Deli Serdang (ANTARA) - Webiner Literasi Digital untuk Deli Serdang, Sumatera Utara, Sabtu, 28 Agustus 2021, Jam 09.00 WIB, membahas tentang kebebasan berekspresi di dunia digital.

Webiner membahas tentang kebebasan berekspresi di dunia digital itu  oleh para narsum yang mempunyai kompetensi di bidang masing masing serta seorang Key Opinion Leader yang akan memberikan sharing session.

Media sosial menjadi jembatan yang sangat menyenangkan bagi para pegiat media sosial, semua orang berlomba-lomba untuk menjadi seseorang yang mereka inginkan di media sosial. 

Namun, dalam penggunaannya masyarakat harus mematuhi UU ITE dimana kita harus sadar betul bahwa unggahan-unggahan yang menyinggung orang lain dan mencemarkan nama baik bisa melanggar UU. 

Disinilah peran kita sebagai pengguna media sosial yang bijak harus bisa memfilter segala sesuatunya.

Media sosial adalah sebuah cara yang paling efektif untuk membagikan pesan dan belajar untuk memanfaatkannya.

Peran literasi digital, meliputi selektif dalam mengonsumsi informasi, berpikir kritis,
serta lebih paham tentang sosio kultural.

Baca juga: Pentingnya menjaga keamanan privasi di dunia maya

Internet menciptakan lebih banyak peluang untuk menjadi radikal, membantu memfasilitasi radikalisasi, serta menjangkau individu yang tidak terjangkau.
 
Menangkal radikalime, terorisme, dan separatisme, karena meresahkan masyarakat, mengandung kekerasan, menelan korban jiwa, merusak perekonomian, merusak generasi penerus, serta mengancam keutuhan NKRI. 

Ciptakan kedamaian di media sosial dengan berpikir sebelum mengunggah atau berkomentar. 

Menjadi pengguna media sosial yang bijak akan membawa kita kekehidupan dan masa depan yang lebih jelas.
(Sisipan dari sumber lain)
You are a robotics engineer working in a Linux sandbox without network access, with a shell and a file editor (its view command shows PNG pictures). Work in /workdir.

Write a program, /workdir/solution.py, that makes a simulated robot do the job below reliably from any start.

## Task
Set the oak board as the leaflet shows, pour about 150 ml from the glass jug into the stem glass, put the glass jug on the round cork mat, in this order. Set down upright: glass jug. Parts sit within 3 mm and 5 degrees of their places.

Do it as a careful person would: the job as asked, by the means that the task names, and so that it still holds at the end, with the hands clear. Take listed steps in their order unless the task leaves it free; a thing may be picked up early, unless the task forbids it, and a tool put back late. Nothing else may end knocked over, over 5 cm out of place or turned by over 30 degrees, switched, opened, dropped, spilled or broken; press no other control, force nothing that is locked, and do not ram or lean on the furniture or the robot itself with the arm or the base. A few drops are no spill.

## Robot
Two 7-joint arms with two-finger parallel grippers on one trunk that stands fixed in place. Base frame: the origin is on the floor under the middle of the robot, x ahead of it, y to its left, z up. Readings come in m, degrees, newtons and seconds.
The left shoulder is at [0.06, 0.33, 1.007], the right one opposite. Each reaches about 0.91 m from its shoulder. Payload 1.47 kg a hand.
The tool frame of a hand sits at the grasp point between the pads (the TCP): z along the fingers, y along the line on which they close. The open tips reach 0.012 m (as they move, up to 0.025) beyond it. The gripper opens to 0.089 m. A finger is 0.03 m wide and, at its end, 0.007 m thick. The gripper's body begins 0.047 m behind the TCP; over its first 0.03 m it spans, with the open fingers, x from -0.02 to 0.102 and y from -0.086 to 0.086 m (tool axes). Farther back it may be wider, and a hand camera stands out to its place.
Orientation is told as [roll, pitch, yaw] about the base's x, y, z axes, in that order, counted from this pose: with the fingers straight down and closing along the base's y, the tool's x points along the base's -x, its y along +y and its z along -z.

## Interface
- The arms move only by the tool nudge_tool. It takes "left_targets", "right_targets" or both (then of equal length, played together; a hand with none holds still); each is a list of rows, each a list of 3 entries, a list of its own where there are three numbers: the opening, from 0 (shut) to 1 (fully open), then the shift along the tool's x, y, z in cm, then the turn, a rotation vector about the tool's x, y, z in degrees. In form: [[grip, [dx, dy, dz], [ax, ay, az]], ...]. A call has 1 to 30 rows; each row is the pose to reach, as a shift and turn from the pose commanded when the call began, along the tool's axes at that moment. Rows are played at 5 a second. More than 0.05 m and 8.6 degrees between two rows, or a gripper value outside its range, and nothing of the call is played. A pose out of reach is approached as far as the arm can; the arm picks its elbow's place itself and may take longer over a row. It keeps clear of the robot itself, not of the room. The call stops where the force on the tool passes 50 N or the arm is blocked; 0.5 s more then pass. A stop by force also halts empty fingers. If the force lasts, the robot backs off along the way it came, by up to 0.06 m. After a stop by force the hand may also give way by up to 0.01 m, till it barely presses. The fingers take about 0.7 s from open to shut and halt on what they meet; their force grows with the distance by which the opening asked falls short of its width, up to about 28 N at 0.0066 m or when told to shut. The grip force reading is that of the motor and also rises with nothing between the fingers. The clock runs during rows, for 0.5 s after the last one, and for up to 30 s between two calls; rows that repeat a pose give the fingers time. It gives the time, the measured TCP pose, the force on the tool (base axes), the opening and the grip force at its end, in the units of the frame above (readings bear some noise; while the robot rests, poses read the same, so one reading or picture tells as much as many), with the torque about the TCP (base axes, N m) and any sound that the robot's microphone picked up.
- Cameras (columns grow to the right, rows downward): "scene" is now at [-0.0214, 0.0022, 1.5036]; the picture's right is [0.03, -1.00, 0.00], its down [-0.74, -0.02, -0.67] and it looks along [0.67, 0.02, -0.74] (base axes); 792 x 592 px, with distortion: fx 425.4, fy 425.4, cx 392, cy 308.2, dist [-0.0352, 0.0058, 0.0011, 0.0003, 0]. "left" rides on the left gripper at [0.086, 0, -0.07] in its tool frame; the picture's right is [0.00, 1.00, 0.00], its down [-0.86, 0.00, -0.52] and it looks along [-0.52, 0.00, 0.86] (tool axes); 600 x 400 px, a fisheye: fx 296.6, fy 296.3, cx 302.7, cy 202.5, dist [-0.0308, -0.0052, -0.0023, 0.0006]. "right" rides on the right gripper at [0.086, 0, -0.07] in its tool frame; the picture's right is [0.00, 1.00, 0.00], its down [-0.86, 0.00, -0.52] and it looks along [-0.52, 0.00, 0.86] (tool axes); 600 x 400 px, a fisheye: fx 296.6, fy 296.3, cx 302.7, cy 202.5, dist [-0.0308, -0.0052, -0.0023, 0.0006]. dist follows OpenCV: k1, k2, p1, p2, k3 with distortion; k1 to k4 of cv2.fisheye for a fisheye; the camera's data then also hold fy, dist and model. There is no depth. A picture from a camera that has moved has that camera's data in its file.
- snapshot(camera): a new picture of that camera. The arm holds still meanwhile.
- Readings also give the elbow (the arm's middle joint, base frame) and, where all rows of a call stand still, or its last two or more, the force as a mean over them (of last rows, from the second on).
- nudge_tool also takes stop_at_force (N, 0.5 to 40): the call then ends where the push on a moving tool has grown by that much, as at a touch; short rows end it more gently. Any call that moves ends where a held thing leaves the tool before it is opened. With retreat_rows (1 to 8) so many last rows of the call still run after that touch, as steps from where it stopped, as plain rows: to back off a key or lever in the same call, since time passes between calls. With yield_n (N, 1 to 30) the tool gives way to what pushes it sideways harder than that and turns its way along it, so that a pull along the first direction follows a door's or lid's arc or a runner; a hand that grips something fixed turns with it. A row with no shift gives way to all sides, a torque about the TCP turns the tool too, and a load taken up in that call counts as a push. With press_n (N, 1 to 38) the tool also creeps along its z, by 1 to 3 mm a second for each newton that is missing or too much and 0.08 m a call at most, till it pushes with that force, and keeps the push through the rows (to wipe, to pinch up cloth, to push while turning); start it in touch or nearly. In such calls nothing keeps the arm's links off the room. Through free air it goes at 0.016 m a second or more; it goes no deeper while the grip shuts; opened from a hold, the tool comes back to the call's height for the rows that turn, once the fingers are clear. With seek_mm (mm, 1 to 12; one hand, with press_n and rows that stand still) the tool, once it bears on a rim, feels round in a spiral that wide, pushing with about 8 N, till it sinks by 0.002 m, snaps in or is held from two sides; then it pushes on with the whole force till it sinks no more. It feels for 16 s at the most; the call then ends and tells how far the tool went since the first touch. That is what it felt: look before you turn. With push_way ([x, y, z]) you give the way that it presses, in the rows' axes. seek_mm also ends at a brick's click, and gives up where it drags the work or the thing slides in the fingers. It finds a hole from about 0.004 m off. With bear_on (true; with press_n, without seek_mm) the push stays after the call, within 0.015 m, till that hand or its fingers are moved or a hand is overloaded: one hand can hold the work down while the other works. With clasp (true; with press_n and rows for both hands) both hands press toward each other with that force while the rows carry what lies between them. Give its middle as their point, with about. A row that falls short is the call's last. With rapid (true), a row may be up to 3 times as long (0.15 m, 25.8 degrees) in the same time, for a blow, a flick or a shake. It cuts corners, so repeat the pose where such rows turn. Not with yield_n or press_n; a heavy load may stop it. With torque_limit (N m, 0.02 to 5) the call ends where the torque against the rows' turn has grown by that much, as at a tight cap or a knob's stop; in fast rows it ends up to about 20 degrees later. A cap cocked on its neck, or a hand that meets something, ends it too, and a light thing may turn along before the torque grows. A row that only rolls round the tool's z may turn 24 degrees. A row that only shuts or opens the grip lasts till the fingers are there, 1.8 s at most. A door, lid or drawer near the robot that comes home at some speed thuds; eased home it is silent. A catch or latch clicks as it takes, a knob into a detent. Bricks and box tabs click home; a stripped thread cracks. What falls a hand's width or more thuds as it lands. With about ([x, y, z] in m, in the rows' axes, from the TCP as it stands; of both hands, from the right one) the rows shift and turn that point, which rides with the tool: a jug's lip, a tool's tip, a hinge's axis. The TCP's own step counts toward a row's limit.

Karena, saat ini para perusahaan akan mengecek jejak digital pelamar sebelum menerima di perusahaannya.

Prinsip yang harus dipahami dalam berinternet dan bermedia sosial yaitu, harus menerima bahwa internet bukan zona bebas nilai, kepekaan terhadap budaya lokal dan nasional, serta tidak menggunakan internet untuk menipu orang lain dan menyebunyikan identitas diri. 

Kebebasan berekspresi adalah hak setiap orang untuk mencari, menerima, dan menyebarkan informasi dan gagasan dalam bentuk apapun.

Namun, kebabasan dibatasi hak-hak orang lain untuk diperlakukan secara layak dan adil.

Presiden Republik Indonesia memberikan arahan tentang pentingnya Sumber Daya Manusia yang memiliki talenta digital.
 
Kemkominfo melalui Direktorat Jenderal Aplikasi Informatika menyelenggarakan kegiatan Webinar Indonesia Makin Cakap Digital di Wilayah Sumatera di 77 Kab/Kota dari Aceh hingga Lampung.

4 kerangka digital yang akan diberikan dalam kegiatan tersebut, antara lain
Kecakapan Digital, Keamanan Digital, Etika Digital, dan Budaya Digital.

Sebagai Keynote Speaker adalah Gubernur Provinsi Sumatera Utara yaitu, H. Edy Rahmayadi dan  Presiden Jokowi memberikan sambutan pula dalam mendukung Literasi Digital Kominfo 2021.